Желание еретиков отделиться было лишь половиной дела. Потребность Церкви в консолидации часто была не менее важной движущей силой, стоявшей за истинными или воображаемыми попытками выйти из единства. О третьем сильном противнике Августина, не считая манихеев и донатистов, а именно, о Пелагии, можно сказать, что он был обычным проповедником, пробуждавшим умы людей и не имевшим никаких еретических амбиций. Августин сам сделал из него еретика, чтобы получить повод драматизировать то, что он понимал как истинное учение Церкви о грехе и благодати. Августин великолепно режиссировал свои официальные выступления, он ловко манипулировал вниманием слушателей, потому что профессиональное умение царить на сцене и приковывать к себе всеобщее внимание было частью его повседневной работы.

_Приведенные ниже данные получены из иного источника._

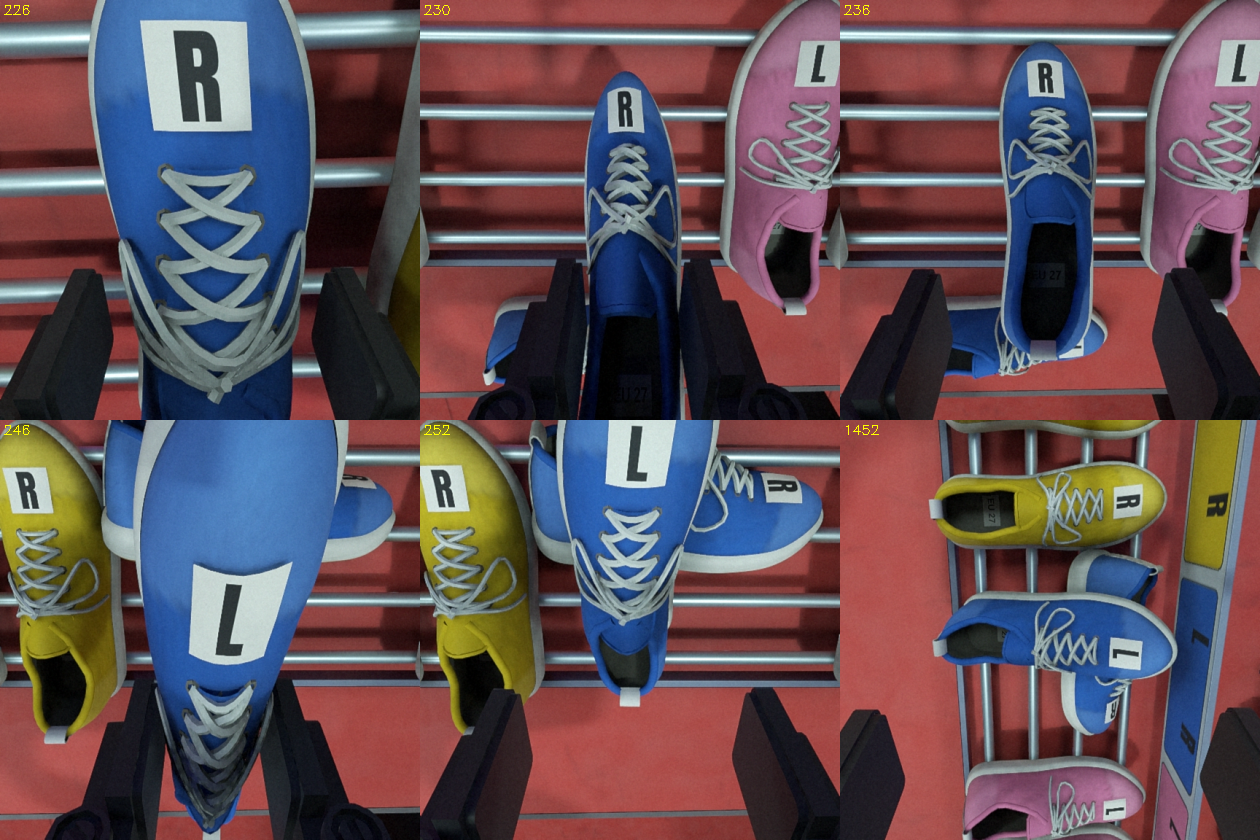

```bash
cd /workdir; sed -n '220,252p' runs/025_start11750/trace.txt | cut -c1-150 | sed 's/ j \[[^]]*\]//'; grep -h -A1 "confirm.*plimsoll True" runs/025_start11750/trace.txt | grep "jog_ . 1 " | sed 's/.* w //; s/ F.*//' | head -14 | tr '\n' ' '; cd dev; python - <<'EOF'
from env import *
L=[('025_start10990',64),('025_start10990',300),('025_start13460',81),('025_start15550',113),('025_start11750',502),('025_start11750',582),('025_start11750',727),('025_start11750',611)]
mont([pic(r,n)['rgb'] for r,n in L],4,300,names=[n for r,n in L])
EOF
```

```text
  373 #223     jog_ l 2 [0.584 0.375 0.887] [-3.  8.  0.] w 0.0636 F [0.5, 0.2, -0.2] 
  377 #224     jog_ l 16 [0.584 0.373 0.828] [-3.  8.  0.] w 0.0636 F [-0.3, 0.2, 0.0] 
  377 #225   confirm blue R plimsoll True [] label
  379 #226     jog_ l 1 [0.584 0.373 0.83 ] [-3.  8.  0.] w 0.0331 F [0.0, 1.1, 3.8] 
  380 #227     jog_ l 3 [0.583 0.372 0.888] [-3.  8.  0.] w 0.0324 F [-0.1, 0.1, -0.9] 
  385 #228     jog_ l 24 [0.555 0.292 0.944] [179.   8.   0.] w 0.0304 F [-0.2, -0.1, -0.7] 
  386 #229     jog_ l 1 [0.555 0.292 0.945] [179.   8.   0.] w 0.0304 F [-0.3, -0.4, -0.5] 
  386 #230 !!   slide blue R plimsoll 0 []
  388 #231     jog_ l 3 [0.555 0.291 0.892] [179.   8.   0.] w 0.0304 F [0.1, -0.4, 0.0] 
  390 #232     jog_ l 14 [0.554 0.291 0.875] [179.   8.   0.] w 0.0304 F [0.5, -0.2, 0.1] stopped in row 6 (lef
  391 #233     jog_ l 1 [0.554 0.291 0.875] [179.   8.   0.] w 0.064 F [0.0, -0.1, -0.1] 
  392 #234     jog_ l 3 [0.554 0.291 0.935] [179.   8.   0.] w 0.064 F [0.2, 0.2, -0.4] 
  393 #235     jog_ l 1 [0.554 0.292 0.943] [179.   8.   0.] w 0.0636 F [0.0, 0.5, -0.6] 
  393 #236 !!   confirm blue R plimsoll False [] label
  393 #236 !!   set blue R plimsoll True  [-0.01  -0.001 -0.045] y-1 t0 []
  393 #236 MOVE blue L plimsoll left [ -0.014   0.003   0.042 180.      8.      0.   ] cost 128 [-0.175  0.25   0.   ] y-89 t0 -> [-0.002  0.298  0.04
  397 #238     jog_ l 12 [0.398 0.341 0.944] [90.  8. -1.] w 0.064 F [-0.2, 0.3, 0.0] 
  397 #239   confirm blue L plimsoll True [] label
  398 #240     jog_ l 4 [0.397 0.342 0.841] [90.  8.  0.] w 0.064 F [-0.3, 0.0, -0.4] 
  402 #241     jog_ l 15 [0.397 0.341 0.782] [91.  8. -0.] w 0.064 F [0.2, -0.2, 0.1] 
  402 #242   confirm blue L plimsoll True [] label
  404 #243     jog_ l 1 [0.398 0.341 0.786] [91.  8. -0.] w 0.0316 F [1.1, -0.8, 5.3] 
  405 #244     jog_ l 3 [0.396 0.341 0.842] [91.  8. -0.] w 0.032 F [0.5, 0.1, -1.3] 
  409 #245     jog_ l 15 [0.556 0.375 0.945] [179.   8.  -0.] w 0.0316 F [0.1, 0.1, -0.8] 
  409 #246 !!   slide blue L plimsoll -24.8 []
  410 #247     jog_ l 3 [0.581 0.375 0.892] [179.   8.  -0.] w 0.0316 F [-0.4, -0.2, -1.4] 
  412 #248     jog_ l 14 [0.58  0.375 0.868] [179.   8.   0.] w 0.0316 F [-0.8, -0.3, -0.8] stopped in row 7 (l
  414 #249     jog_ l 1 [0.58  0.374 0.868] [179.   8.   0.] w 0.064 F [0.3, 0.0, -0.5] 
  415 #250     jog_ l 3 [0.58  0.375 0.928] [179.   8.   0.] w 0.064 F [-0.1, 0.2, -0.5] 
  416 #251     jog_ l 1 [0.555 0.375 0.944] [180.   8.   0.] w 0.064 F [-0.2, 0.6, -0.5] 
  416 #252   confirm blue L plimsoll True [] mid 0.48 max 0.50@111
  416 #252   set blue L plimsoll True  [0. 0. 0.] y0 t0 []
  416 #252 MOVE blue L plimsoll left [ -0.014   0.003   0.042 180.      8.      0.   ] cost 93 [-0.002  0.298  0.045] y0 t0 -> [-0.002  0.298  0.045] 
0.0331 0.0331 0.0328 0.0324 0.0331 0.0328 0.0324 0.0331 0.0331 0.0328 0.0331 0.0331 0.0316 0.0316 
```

Аврелий стал епископом Карфагена в 392 году; до этого он не имел священного сана. Карьера Аврелия, а также Амвросия и Августина, говорит о том, что в епископы прежде всего выбирались люди, известные императорской администрации, и что это было не менее важно, чем благочестивый образ жизни, которого требовала Церковь. При императоре Феодосии Великом начал складываться порядок государственной церкви, к которому Августин относился весьма скептически. Когда позже в трактате «О граде Божием» он пишет о Римской империи как о чисто человеческом и земном институте, это как раз и есть критика политического государственного богословия, начавшего развиваться во времена Константина благодаря такому теоретику, как Евсевий, и продолженного уже современниками Августина Иеронимом и Орозием. Августин активно использовал императора против донатистов, но, не колеблясь, поступил бы так же, как Амвросий, когда тот пригрозил отлучением самому Феодосию за резню, учиненную им в Фессалониках.
Служебные обязанности больше не позволяли Августину заниматься теоретическими проблемами целыми днями. Он укоряет тех, кто использует дни поминовения великомучеников и поминки по покойникам для того, чтобы напиваться е стельку, обжираться, танцевать и развратничать. Так называемые трапезы любви, устраиваемые на могилах, часто свидетельствовали о крайнем распутстве и были чисто африканской особенностью. Многие, став христианами, сохранили обычаи языческих праздников, и именно дни поминовения великомучеников Церкви больше всего походили на старые праздники жертвоприношений. Теперь Августин требует, чтобы верующие «разбили идолов в своей душе» (Топ* ков. на Пс. О), 14). Остается только пожалеть интеллектуальных мистиков, которым вдруг пришлось стать полицейскими констеблями для толпы неуправляемых буянов.